Policing needs to be redefined and the scope of responsibilities shrunk to crime prevention and reacting to and solving violent crimes; for matters like penalizing traffic infractions or dealing with domestic abuse and mentally ill homeless people, we’d be better served by civilian employees who are specialists who will not walk around with a gun. This will start to defuse the tensions that bubbled over this summer throughout the country – and led to protests and some looting in the city – because many New Yorkers are understandably frustrated with continued inaction on meaningful police reform. The NYPD needs more focused job descriptions, so that police are set up to succeed rather than to fail; we need to decriminalize many non-violent crimes like drug possession, prostitution and petty larceny that have contributed to our shameful mass incarceration crisis.

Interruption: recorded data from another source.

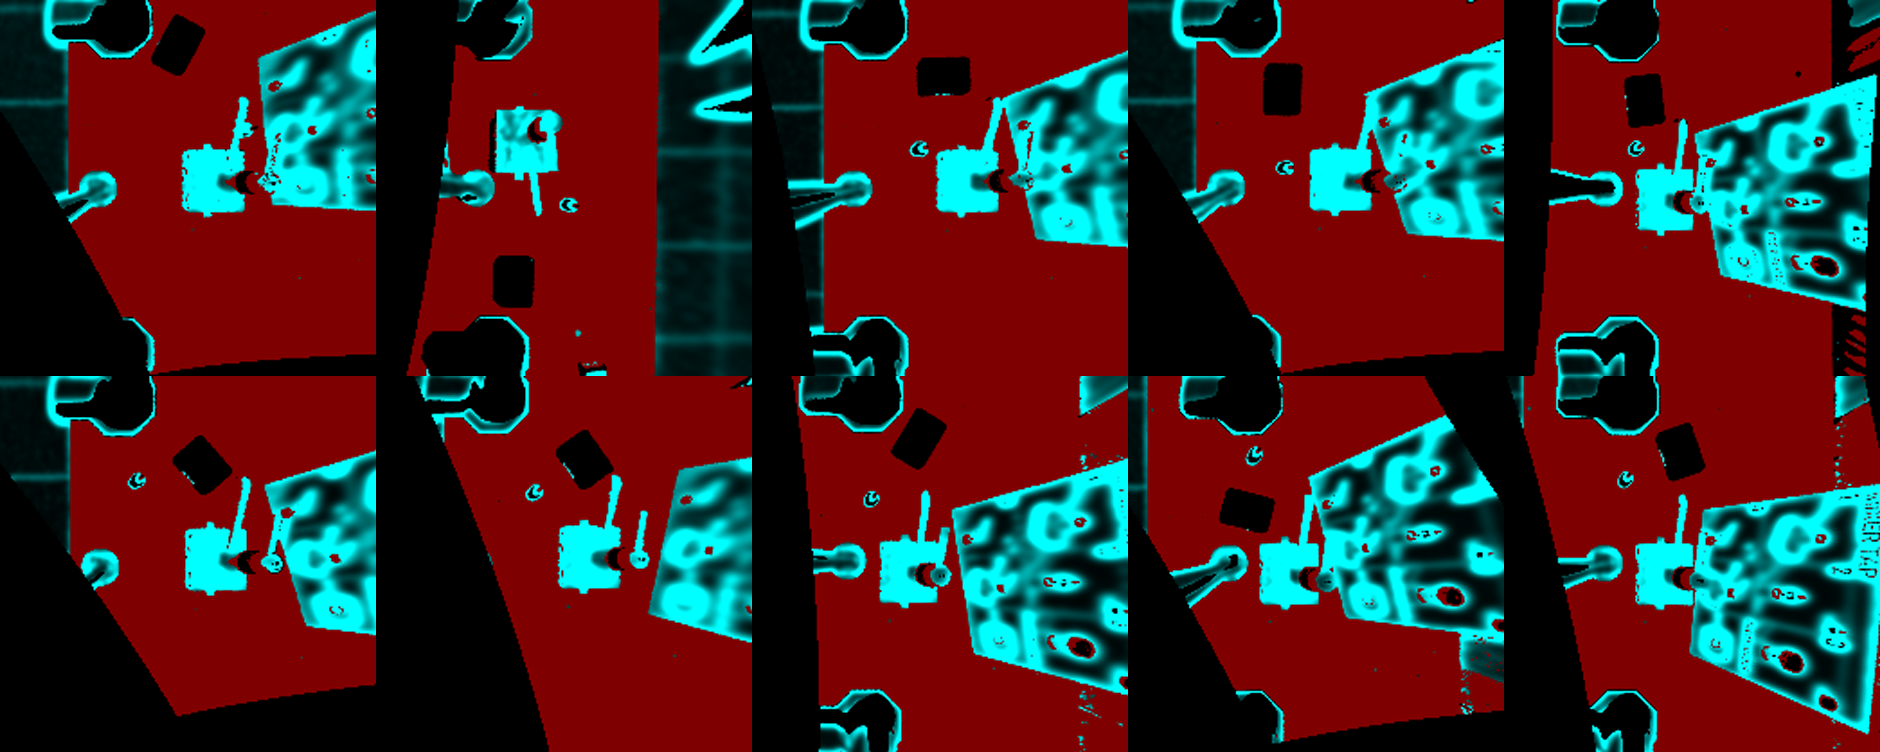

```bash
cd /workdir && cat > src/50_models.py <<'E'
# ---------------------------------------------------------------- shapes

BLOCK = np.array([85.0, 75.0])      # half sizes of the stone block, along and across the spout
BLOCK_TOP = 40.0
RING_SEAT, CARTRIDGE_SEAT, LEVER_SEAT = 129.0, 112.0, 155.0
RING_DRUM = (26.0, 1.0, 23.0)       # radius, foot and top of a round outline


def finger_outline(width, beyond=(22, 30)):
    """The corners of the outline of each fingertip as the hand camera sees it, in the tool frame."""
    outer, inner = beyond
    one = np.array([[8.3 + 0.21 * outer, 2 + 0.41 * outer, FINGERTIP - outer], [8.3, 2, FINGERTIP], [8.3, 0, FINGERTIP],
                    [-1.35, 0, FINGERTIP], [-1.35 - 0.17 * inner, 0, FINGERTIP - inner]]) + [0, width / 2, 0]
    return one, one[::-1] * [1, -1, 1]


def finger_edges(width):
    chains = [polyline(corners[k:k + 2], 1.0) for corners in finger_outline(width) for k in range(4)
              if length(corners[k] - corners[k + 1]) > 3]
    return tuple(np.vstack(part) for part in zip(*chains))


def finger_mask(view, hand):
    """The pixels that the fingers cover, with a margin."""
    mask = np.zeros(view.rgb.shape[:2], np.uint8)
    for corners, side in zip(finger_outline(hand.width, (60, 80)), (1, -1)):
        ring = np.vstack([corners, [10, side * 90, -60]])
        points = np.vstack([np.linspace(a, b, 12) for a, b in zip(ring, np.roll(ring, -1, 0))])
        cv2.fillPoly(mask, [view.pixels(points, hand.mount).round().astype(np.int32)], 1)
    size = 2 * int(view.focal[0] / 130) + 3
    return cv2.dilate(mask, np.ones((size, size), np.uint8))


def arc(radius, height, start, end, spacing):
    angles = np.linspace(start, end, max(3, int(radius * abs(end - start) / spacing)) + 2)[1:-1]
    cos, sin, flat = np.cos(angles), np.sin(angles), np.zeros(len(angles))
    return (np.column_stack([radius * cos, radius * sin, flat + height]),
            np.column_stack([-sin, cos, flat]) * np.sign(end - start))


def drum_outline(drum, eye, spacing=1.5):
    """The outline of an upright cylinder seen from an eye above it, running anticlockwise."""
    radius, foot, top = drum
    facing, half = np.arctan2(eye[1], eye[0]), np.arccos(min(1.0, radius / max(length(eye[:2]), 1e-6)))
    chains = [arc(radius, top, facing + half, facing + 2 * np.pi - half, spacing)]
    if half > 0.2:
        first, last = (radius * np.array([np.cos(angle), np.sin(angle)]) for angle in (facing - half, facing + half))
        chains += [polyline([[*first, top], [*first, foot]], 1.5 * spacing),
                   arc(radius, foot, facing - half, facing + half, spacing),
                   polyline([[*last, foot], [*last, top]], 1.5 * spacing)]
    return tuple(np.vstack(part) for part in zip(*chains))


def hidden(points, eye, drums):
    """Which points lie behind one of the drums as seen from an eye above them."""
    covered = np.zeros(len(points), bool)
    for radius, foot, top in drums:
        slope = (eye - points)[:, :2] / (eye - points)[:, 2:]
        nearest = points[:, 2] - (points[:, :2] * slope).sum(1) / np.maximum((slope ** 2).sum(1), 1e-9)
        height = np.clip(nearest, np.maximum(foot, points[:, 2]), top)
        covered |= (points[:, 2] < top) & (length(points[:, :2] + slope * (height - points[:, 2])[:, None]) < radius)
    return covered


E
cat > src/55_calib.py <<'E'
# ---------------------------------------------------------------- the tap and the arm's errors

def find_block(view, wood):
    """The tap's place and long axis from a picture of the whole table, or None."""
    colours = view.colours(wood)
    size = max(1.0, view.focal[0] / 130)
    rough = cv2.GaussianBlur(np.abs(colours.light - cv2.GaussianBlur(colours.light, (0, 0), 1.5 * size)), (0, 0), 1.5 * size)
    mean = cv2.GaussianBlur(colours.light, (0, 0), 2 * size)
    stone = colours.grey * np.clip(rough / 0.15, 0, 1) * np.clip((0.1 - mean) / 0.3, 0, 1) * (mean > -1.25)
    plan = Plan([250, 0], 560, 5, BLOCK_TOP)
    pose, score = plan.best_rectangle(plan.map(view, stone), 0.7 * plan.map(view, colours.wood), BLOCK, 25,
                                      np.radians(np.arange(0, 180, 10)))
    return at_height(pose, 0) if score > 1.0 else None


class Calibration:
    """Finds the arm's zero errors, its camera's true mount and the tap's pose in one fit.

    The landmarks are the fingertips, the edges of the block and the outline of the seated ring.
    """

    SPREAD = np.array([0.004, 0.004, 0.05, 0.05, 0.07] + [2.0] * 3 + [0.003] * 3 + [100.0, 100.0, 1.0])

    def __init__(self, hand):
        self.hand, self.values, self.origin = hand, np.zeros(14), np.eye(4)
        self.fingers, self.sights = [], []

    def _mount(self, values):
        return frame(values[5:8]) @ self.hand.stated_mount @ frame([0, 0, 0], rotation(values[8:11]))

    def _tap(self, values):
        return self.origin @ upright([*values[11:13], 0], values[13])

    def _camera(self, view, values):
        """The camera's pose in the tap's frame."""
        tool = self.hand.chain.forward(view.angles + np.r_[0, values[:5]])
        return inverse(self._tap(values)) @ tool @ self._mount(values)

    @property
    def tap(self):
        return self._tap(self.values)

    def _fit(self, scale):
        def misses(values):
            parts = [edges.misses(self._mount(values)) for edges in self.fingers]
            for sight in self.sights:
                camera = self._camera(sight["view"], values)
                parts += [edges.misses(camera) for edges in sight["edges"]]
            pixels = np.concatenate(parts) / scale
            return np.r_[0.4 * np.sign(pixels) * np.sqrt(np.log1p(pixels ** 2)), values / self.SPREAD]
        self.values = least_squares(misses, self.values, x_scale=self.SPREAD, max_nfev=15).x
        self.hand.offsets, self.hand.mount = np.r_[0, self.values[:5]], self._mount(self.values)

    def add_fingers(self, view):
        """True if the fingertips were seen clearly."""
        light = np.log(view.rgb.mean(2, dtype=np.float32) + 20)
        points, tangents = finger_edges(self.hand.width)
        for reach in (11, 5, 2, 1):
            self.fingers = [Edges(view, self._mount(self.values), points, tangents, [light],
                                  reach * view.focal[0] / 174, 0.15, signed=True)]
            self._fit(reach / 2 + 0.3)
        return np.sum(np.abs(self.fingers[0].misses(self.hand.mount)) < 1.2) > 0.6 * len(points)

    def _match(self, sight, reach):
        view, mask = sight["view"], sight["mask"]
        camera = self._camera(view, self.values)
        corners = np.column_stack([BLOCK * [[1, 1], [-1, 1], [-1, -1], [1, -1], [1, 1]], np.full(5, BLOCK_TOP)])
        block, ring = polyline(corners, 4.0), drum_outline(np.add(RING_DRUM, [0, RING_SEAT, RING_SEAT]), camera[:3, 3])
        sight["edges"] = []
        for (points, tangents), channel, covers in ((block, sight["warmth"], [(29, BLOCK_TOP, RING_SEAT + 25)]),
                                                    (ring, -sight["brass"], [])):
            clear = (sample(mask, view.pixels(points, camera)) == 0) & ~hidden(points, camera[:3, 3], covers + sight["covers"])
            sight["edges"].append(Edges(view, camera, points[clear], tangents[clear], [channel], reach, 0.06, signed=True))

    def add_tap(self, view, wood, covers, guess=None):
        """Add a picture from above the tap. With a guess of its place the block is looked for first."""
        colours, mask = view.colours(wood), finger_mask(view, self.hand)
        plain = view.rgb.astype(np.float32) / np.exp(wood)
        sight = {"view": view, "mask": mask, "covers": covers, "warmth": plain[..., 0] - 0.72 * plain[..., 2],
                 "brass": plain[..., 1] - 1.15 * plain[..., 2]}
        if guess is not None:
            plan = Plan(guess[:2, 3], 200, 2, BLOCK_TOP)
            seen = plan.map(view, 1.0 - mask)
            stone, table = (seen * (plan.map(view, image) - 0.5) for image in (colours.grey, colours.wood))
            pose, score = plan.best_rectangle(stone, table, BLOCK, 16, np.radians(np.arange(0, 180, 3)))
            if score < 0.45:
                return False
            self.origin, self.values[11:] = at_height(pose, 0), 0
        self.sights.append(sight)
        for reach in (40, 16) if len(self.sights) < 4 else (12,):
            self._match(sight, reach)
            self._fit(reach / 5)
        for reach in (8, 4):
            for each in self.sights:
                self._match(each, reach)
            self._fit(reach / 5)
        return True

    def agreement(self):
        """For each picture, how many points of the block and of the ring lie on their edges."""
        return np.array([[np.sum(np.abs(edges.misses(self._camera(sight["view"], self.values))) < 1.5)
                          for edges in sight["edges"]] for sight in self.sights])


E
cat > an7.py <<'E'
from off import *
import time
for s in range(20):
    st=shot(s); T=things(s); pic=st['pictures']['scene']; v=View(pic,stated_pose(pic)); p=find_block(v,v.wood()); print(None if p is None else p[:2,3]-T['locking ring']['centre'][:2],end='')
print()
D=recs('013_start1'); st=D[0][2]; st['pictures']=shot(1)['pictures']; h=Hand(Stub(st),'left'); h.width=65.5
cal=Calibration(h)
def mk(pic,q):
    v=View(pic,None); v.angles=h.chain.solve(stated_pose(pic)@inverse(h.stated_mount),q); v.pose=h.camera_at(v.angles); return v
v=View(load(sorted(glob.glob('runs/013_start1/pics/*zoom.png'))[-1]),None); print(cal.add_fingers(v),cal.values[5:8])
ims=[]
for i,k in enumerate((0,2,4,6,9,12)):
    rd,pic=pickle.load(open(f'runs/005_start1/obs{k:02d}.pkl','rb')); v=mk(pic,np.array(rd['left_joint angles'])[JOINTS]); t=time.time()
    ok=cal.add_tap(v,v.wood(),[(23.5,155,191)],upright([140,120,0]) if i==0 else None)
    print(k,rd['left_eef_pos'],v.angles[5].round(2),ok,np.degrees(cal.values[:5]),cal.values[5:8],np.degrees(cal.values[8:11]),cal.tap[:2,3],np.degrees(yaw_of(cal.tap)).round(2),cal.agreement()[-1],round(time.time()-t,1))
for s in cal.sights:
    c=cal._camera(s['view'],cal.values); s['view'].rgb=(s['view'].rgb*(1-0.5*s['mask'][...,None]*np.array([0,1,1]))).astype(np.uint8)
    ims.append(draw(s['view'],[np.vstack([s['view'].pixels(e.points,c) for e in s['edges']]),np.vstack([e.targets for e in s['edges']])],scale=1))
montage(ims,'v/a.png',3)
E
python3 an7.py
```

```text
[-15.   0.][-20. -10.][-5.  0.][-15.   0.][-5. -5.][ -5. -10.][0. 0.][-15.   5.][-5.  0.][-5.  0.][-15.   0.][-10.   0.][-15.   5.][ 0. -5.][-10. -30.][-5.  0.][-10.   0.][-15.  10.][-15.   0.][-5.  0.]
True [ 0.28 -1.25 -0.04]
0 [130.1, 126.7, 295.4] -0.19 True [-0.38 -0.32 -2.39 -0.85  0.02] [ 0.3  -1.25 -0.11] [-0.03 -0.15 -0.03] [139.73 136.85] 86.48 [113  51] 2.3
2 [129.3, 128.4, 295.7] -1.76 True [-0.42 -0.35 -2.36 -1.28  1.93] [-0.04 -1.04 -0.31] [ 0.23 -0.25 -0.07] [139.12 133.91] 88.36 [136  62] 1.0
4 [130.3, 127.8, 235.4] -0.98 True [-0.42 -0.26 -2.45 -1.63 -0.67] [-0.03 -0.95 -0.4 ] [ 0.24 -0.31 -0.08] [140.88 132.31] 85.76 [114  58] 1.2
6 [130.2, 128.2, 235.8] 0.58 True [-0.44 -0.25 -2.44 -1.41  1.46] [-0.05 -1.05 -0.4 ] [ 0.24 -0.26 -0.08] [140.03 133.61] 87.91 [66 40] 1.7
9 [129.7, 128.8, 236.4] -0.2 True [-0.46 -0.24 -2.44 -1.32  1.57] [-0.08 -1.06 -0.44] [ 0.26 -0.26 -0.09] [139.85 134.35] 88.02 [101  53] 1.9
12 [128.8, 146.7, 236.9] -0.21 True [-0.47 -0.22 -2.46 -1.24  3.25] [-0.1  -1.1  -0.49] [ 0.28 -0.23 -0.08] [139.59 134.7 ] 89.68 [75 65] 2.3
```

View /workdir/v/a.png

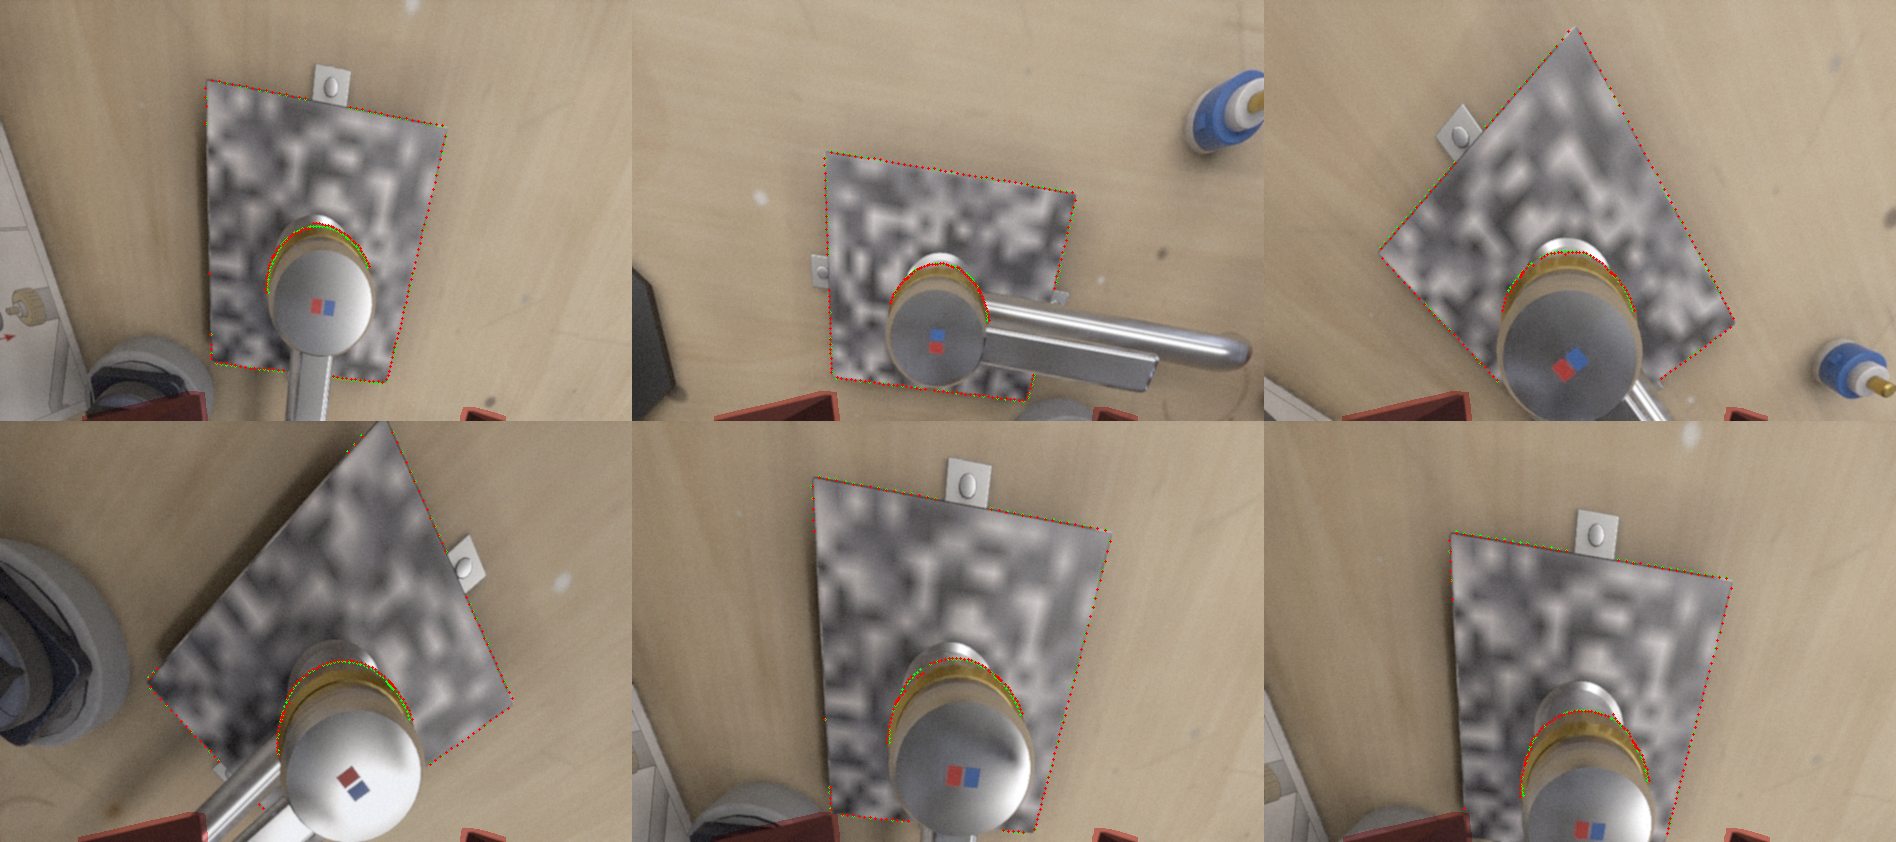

There are so many flames burning in our city right now that it’s easy to throw up your hands and say that the fire will consume us. In the city’s low point in the 1970s, the iconic slogan for New York was “the Bronx is burning.” Well, the Bronx made an impressive comeback the last two decades and our city will do the same in the next two to three years.
To accomplish this, we need enlightened politicians who are driven less by ideology and performative leadership, but rather by pragmatism and the ability to creatively turn around failing policies and institutions.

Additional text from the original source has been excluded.